The assassin story that lesbian fiction didn’t know it needed.
Requiem for Immortals is a difficult book to talk about because I want to tell everyone to just read it. Don’t read anything about it, stop everything, just buy this book, take it in, then sit and marvel at it. But this is a book review and I suppose that won’t do.
Natalya Tsvetnenko is a professional cellist at the top of her game. Regularly requested to fill in by symphonies around the world, she’s poised, beautiful and cold, only moved by her music. What the world doesn’t know, however, is that she’s also Requiem, an Australian assassin who’s regularly hired by all four of Victoria’s rival crime families to mete out poetic punishments for those who cross the line.
Used to taking contracts to kill the worst of the worst, like a crime boss who trades in underage girls, Requiem doesn’t understand why someone has offered her an exorbitant amount to kill Alison Ryan, an administrative assistant at a local police department. It’s only when she bumps into Ryan at an elite musical engagement that she starts to understand that there may be more to the meek woman than meets the eye.
The writing in Requiem for Immortals is gorgeous, somehow managing to be both crisp and luxurious, perfect in conveying the story and all necessary information and informing the tone so that I found my emotions shifting from scene to scene. The plotting is incredible and left me constantly surprised, and the pacing is so tight that it was almost impossible to put down. The character work is divine and is perhaps the strongest element of all with both Natalya and Alison being masterfully drawn, and having arcs that are strong, believable and relatable. I won’t go into anything about the characters themselves because the less you know, the better, but I loved both of them and I was happy with where they were by the end.
Requiem for Immortals is a thriller and not a romance novel at all, and thank goodness for that.

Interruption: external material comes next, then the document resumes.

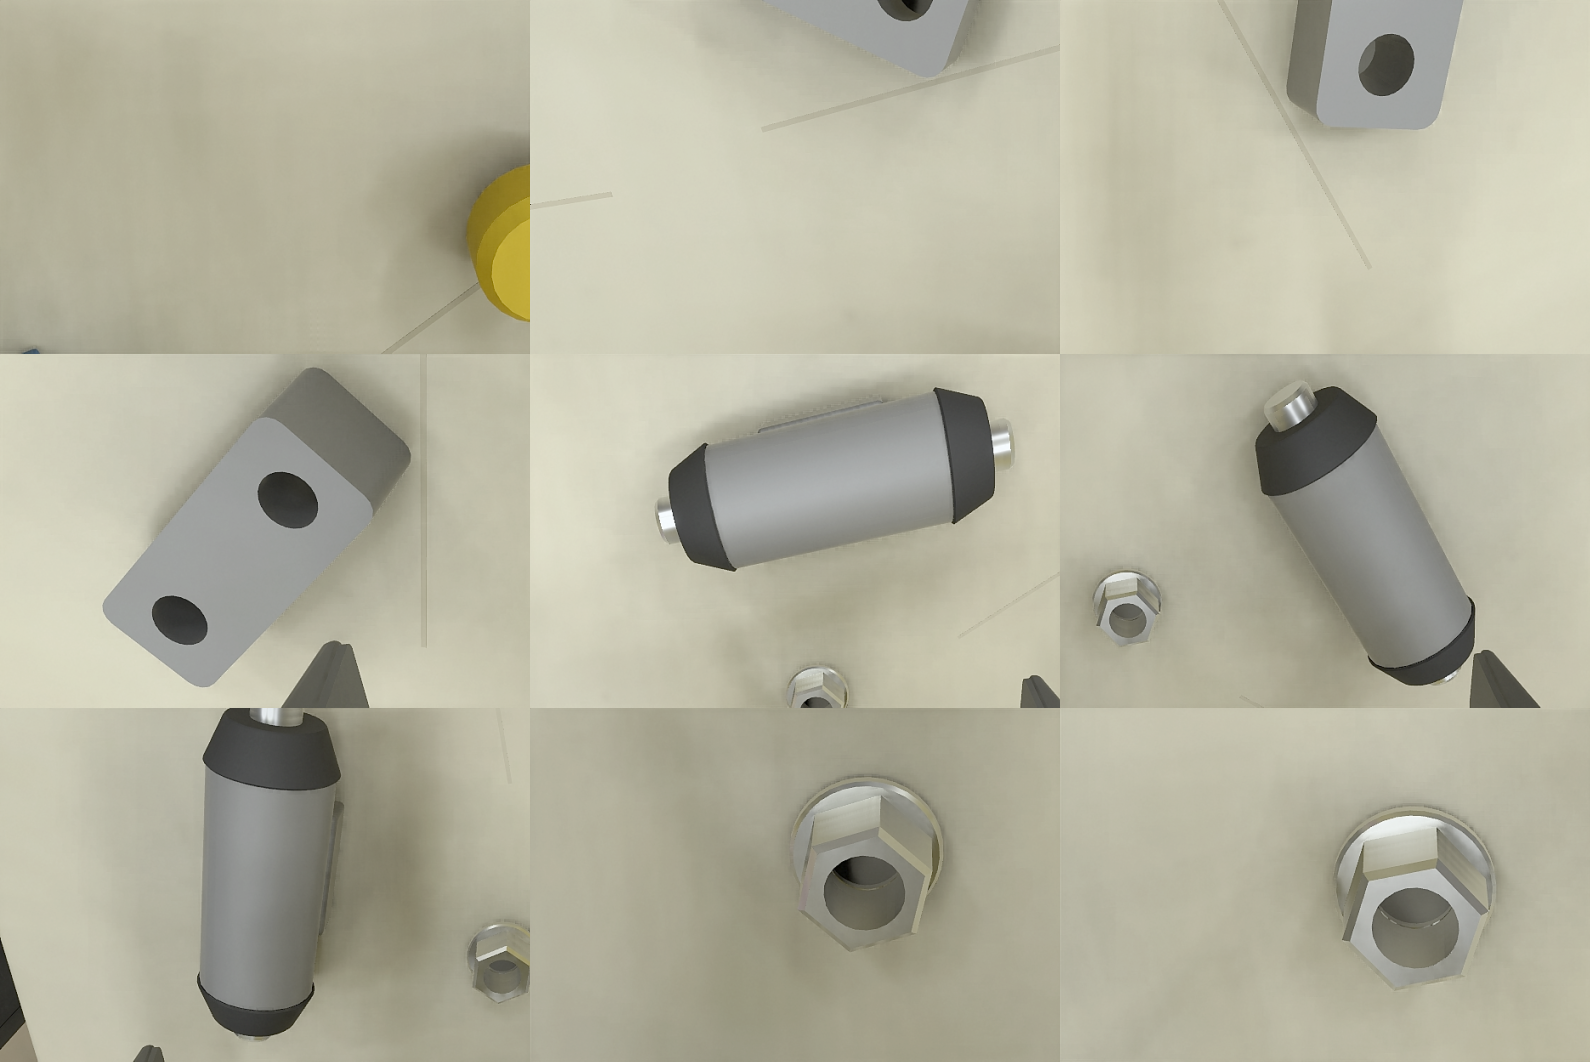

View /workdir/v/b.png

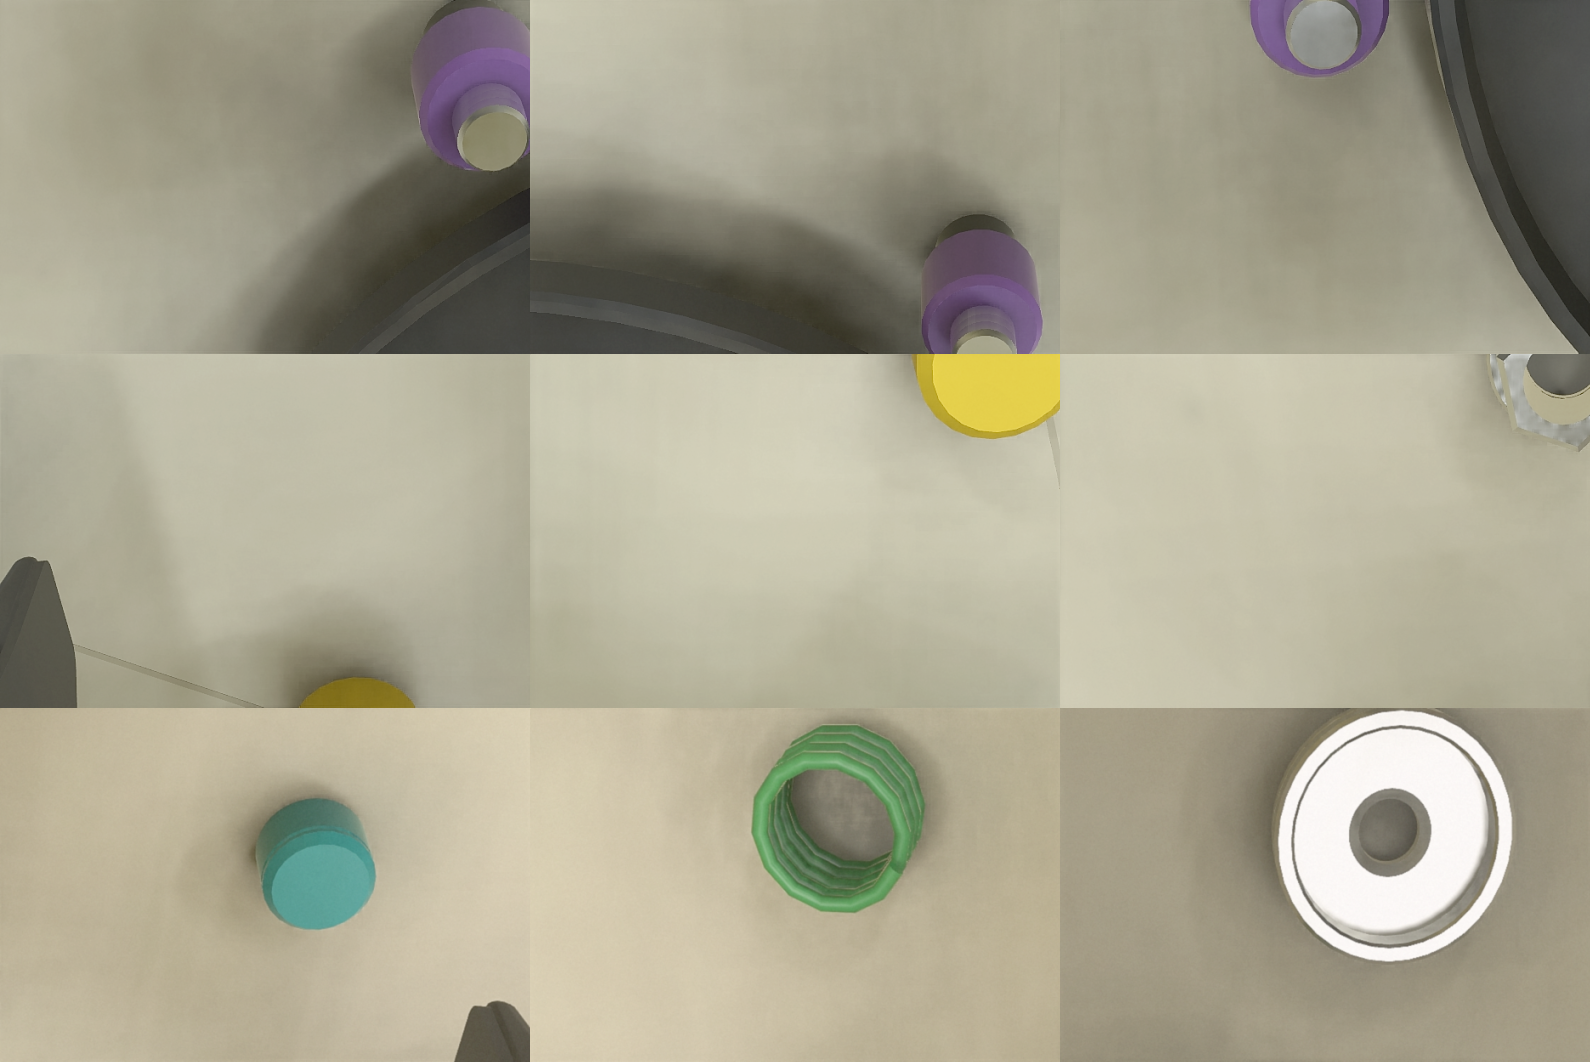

There’s a common idea that all lesbian genre fiction must be romance, and if it’s not, there at least must be a strong romantic thread running through. This book defies that standard and is part of a necessary shift in lesfic to offer more to readers. Don’t get me wrong, I love a good romance. But if I want to read something from a different genre, it’s a relief to not have to leave lesfic to find it, and Requiem for Immortals perfectly scratches that itch.
Anyone who’s talked lesbian fiction with me for more than five minutes knows how much I loved Lee Winter’s debut novel, The Red Files. The story was fun, the dialogue sparkling and specifically attuned to my tastes, and it had one of the best romances I’d read all year even if it’s not a romance novel (yes, fine, I thought it was a romance at first reading even though it’s not—mistakes were made, see the last paragraph for why I’d even think that). When I heard Lee Winter had a new book coming out this summer I hoped with all my heart that it was a sequel to The Red Files. Not only is Requiem for Immortals, not a sequel, but I’m so glad for it because it’s a perfect book, even better than The Red Files.
Buy Requiem for Immortals. Buy it now, read it, and tell everyone else to read it. I think you’d be hard-pressed to find anything quite like it elsewhere This is one of the best books I’ve read this year, and possibly one of the best books I’ve read in the last decade.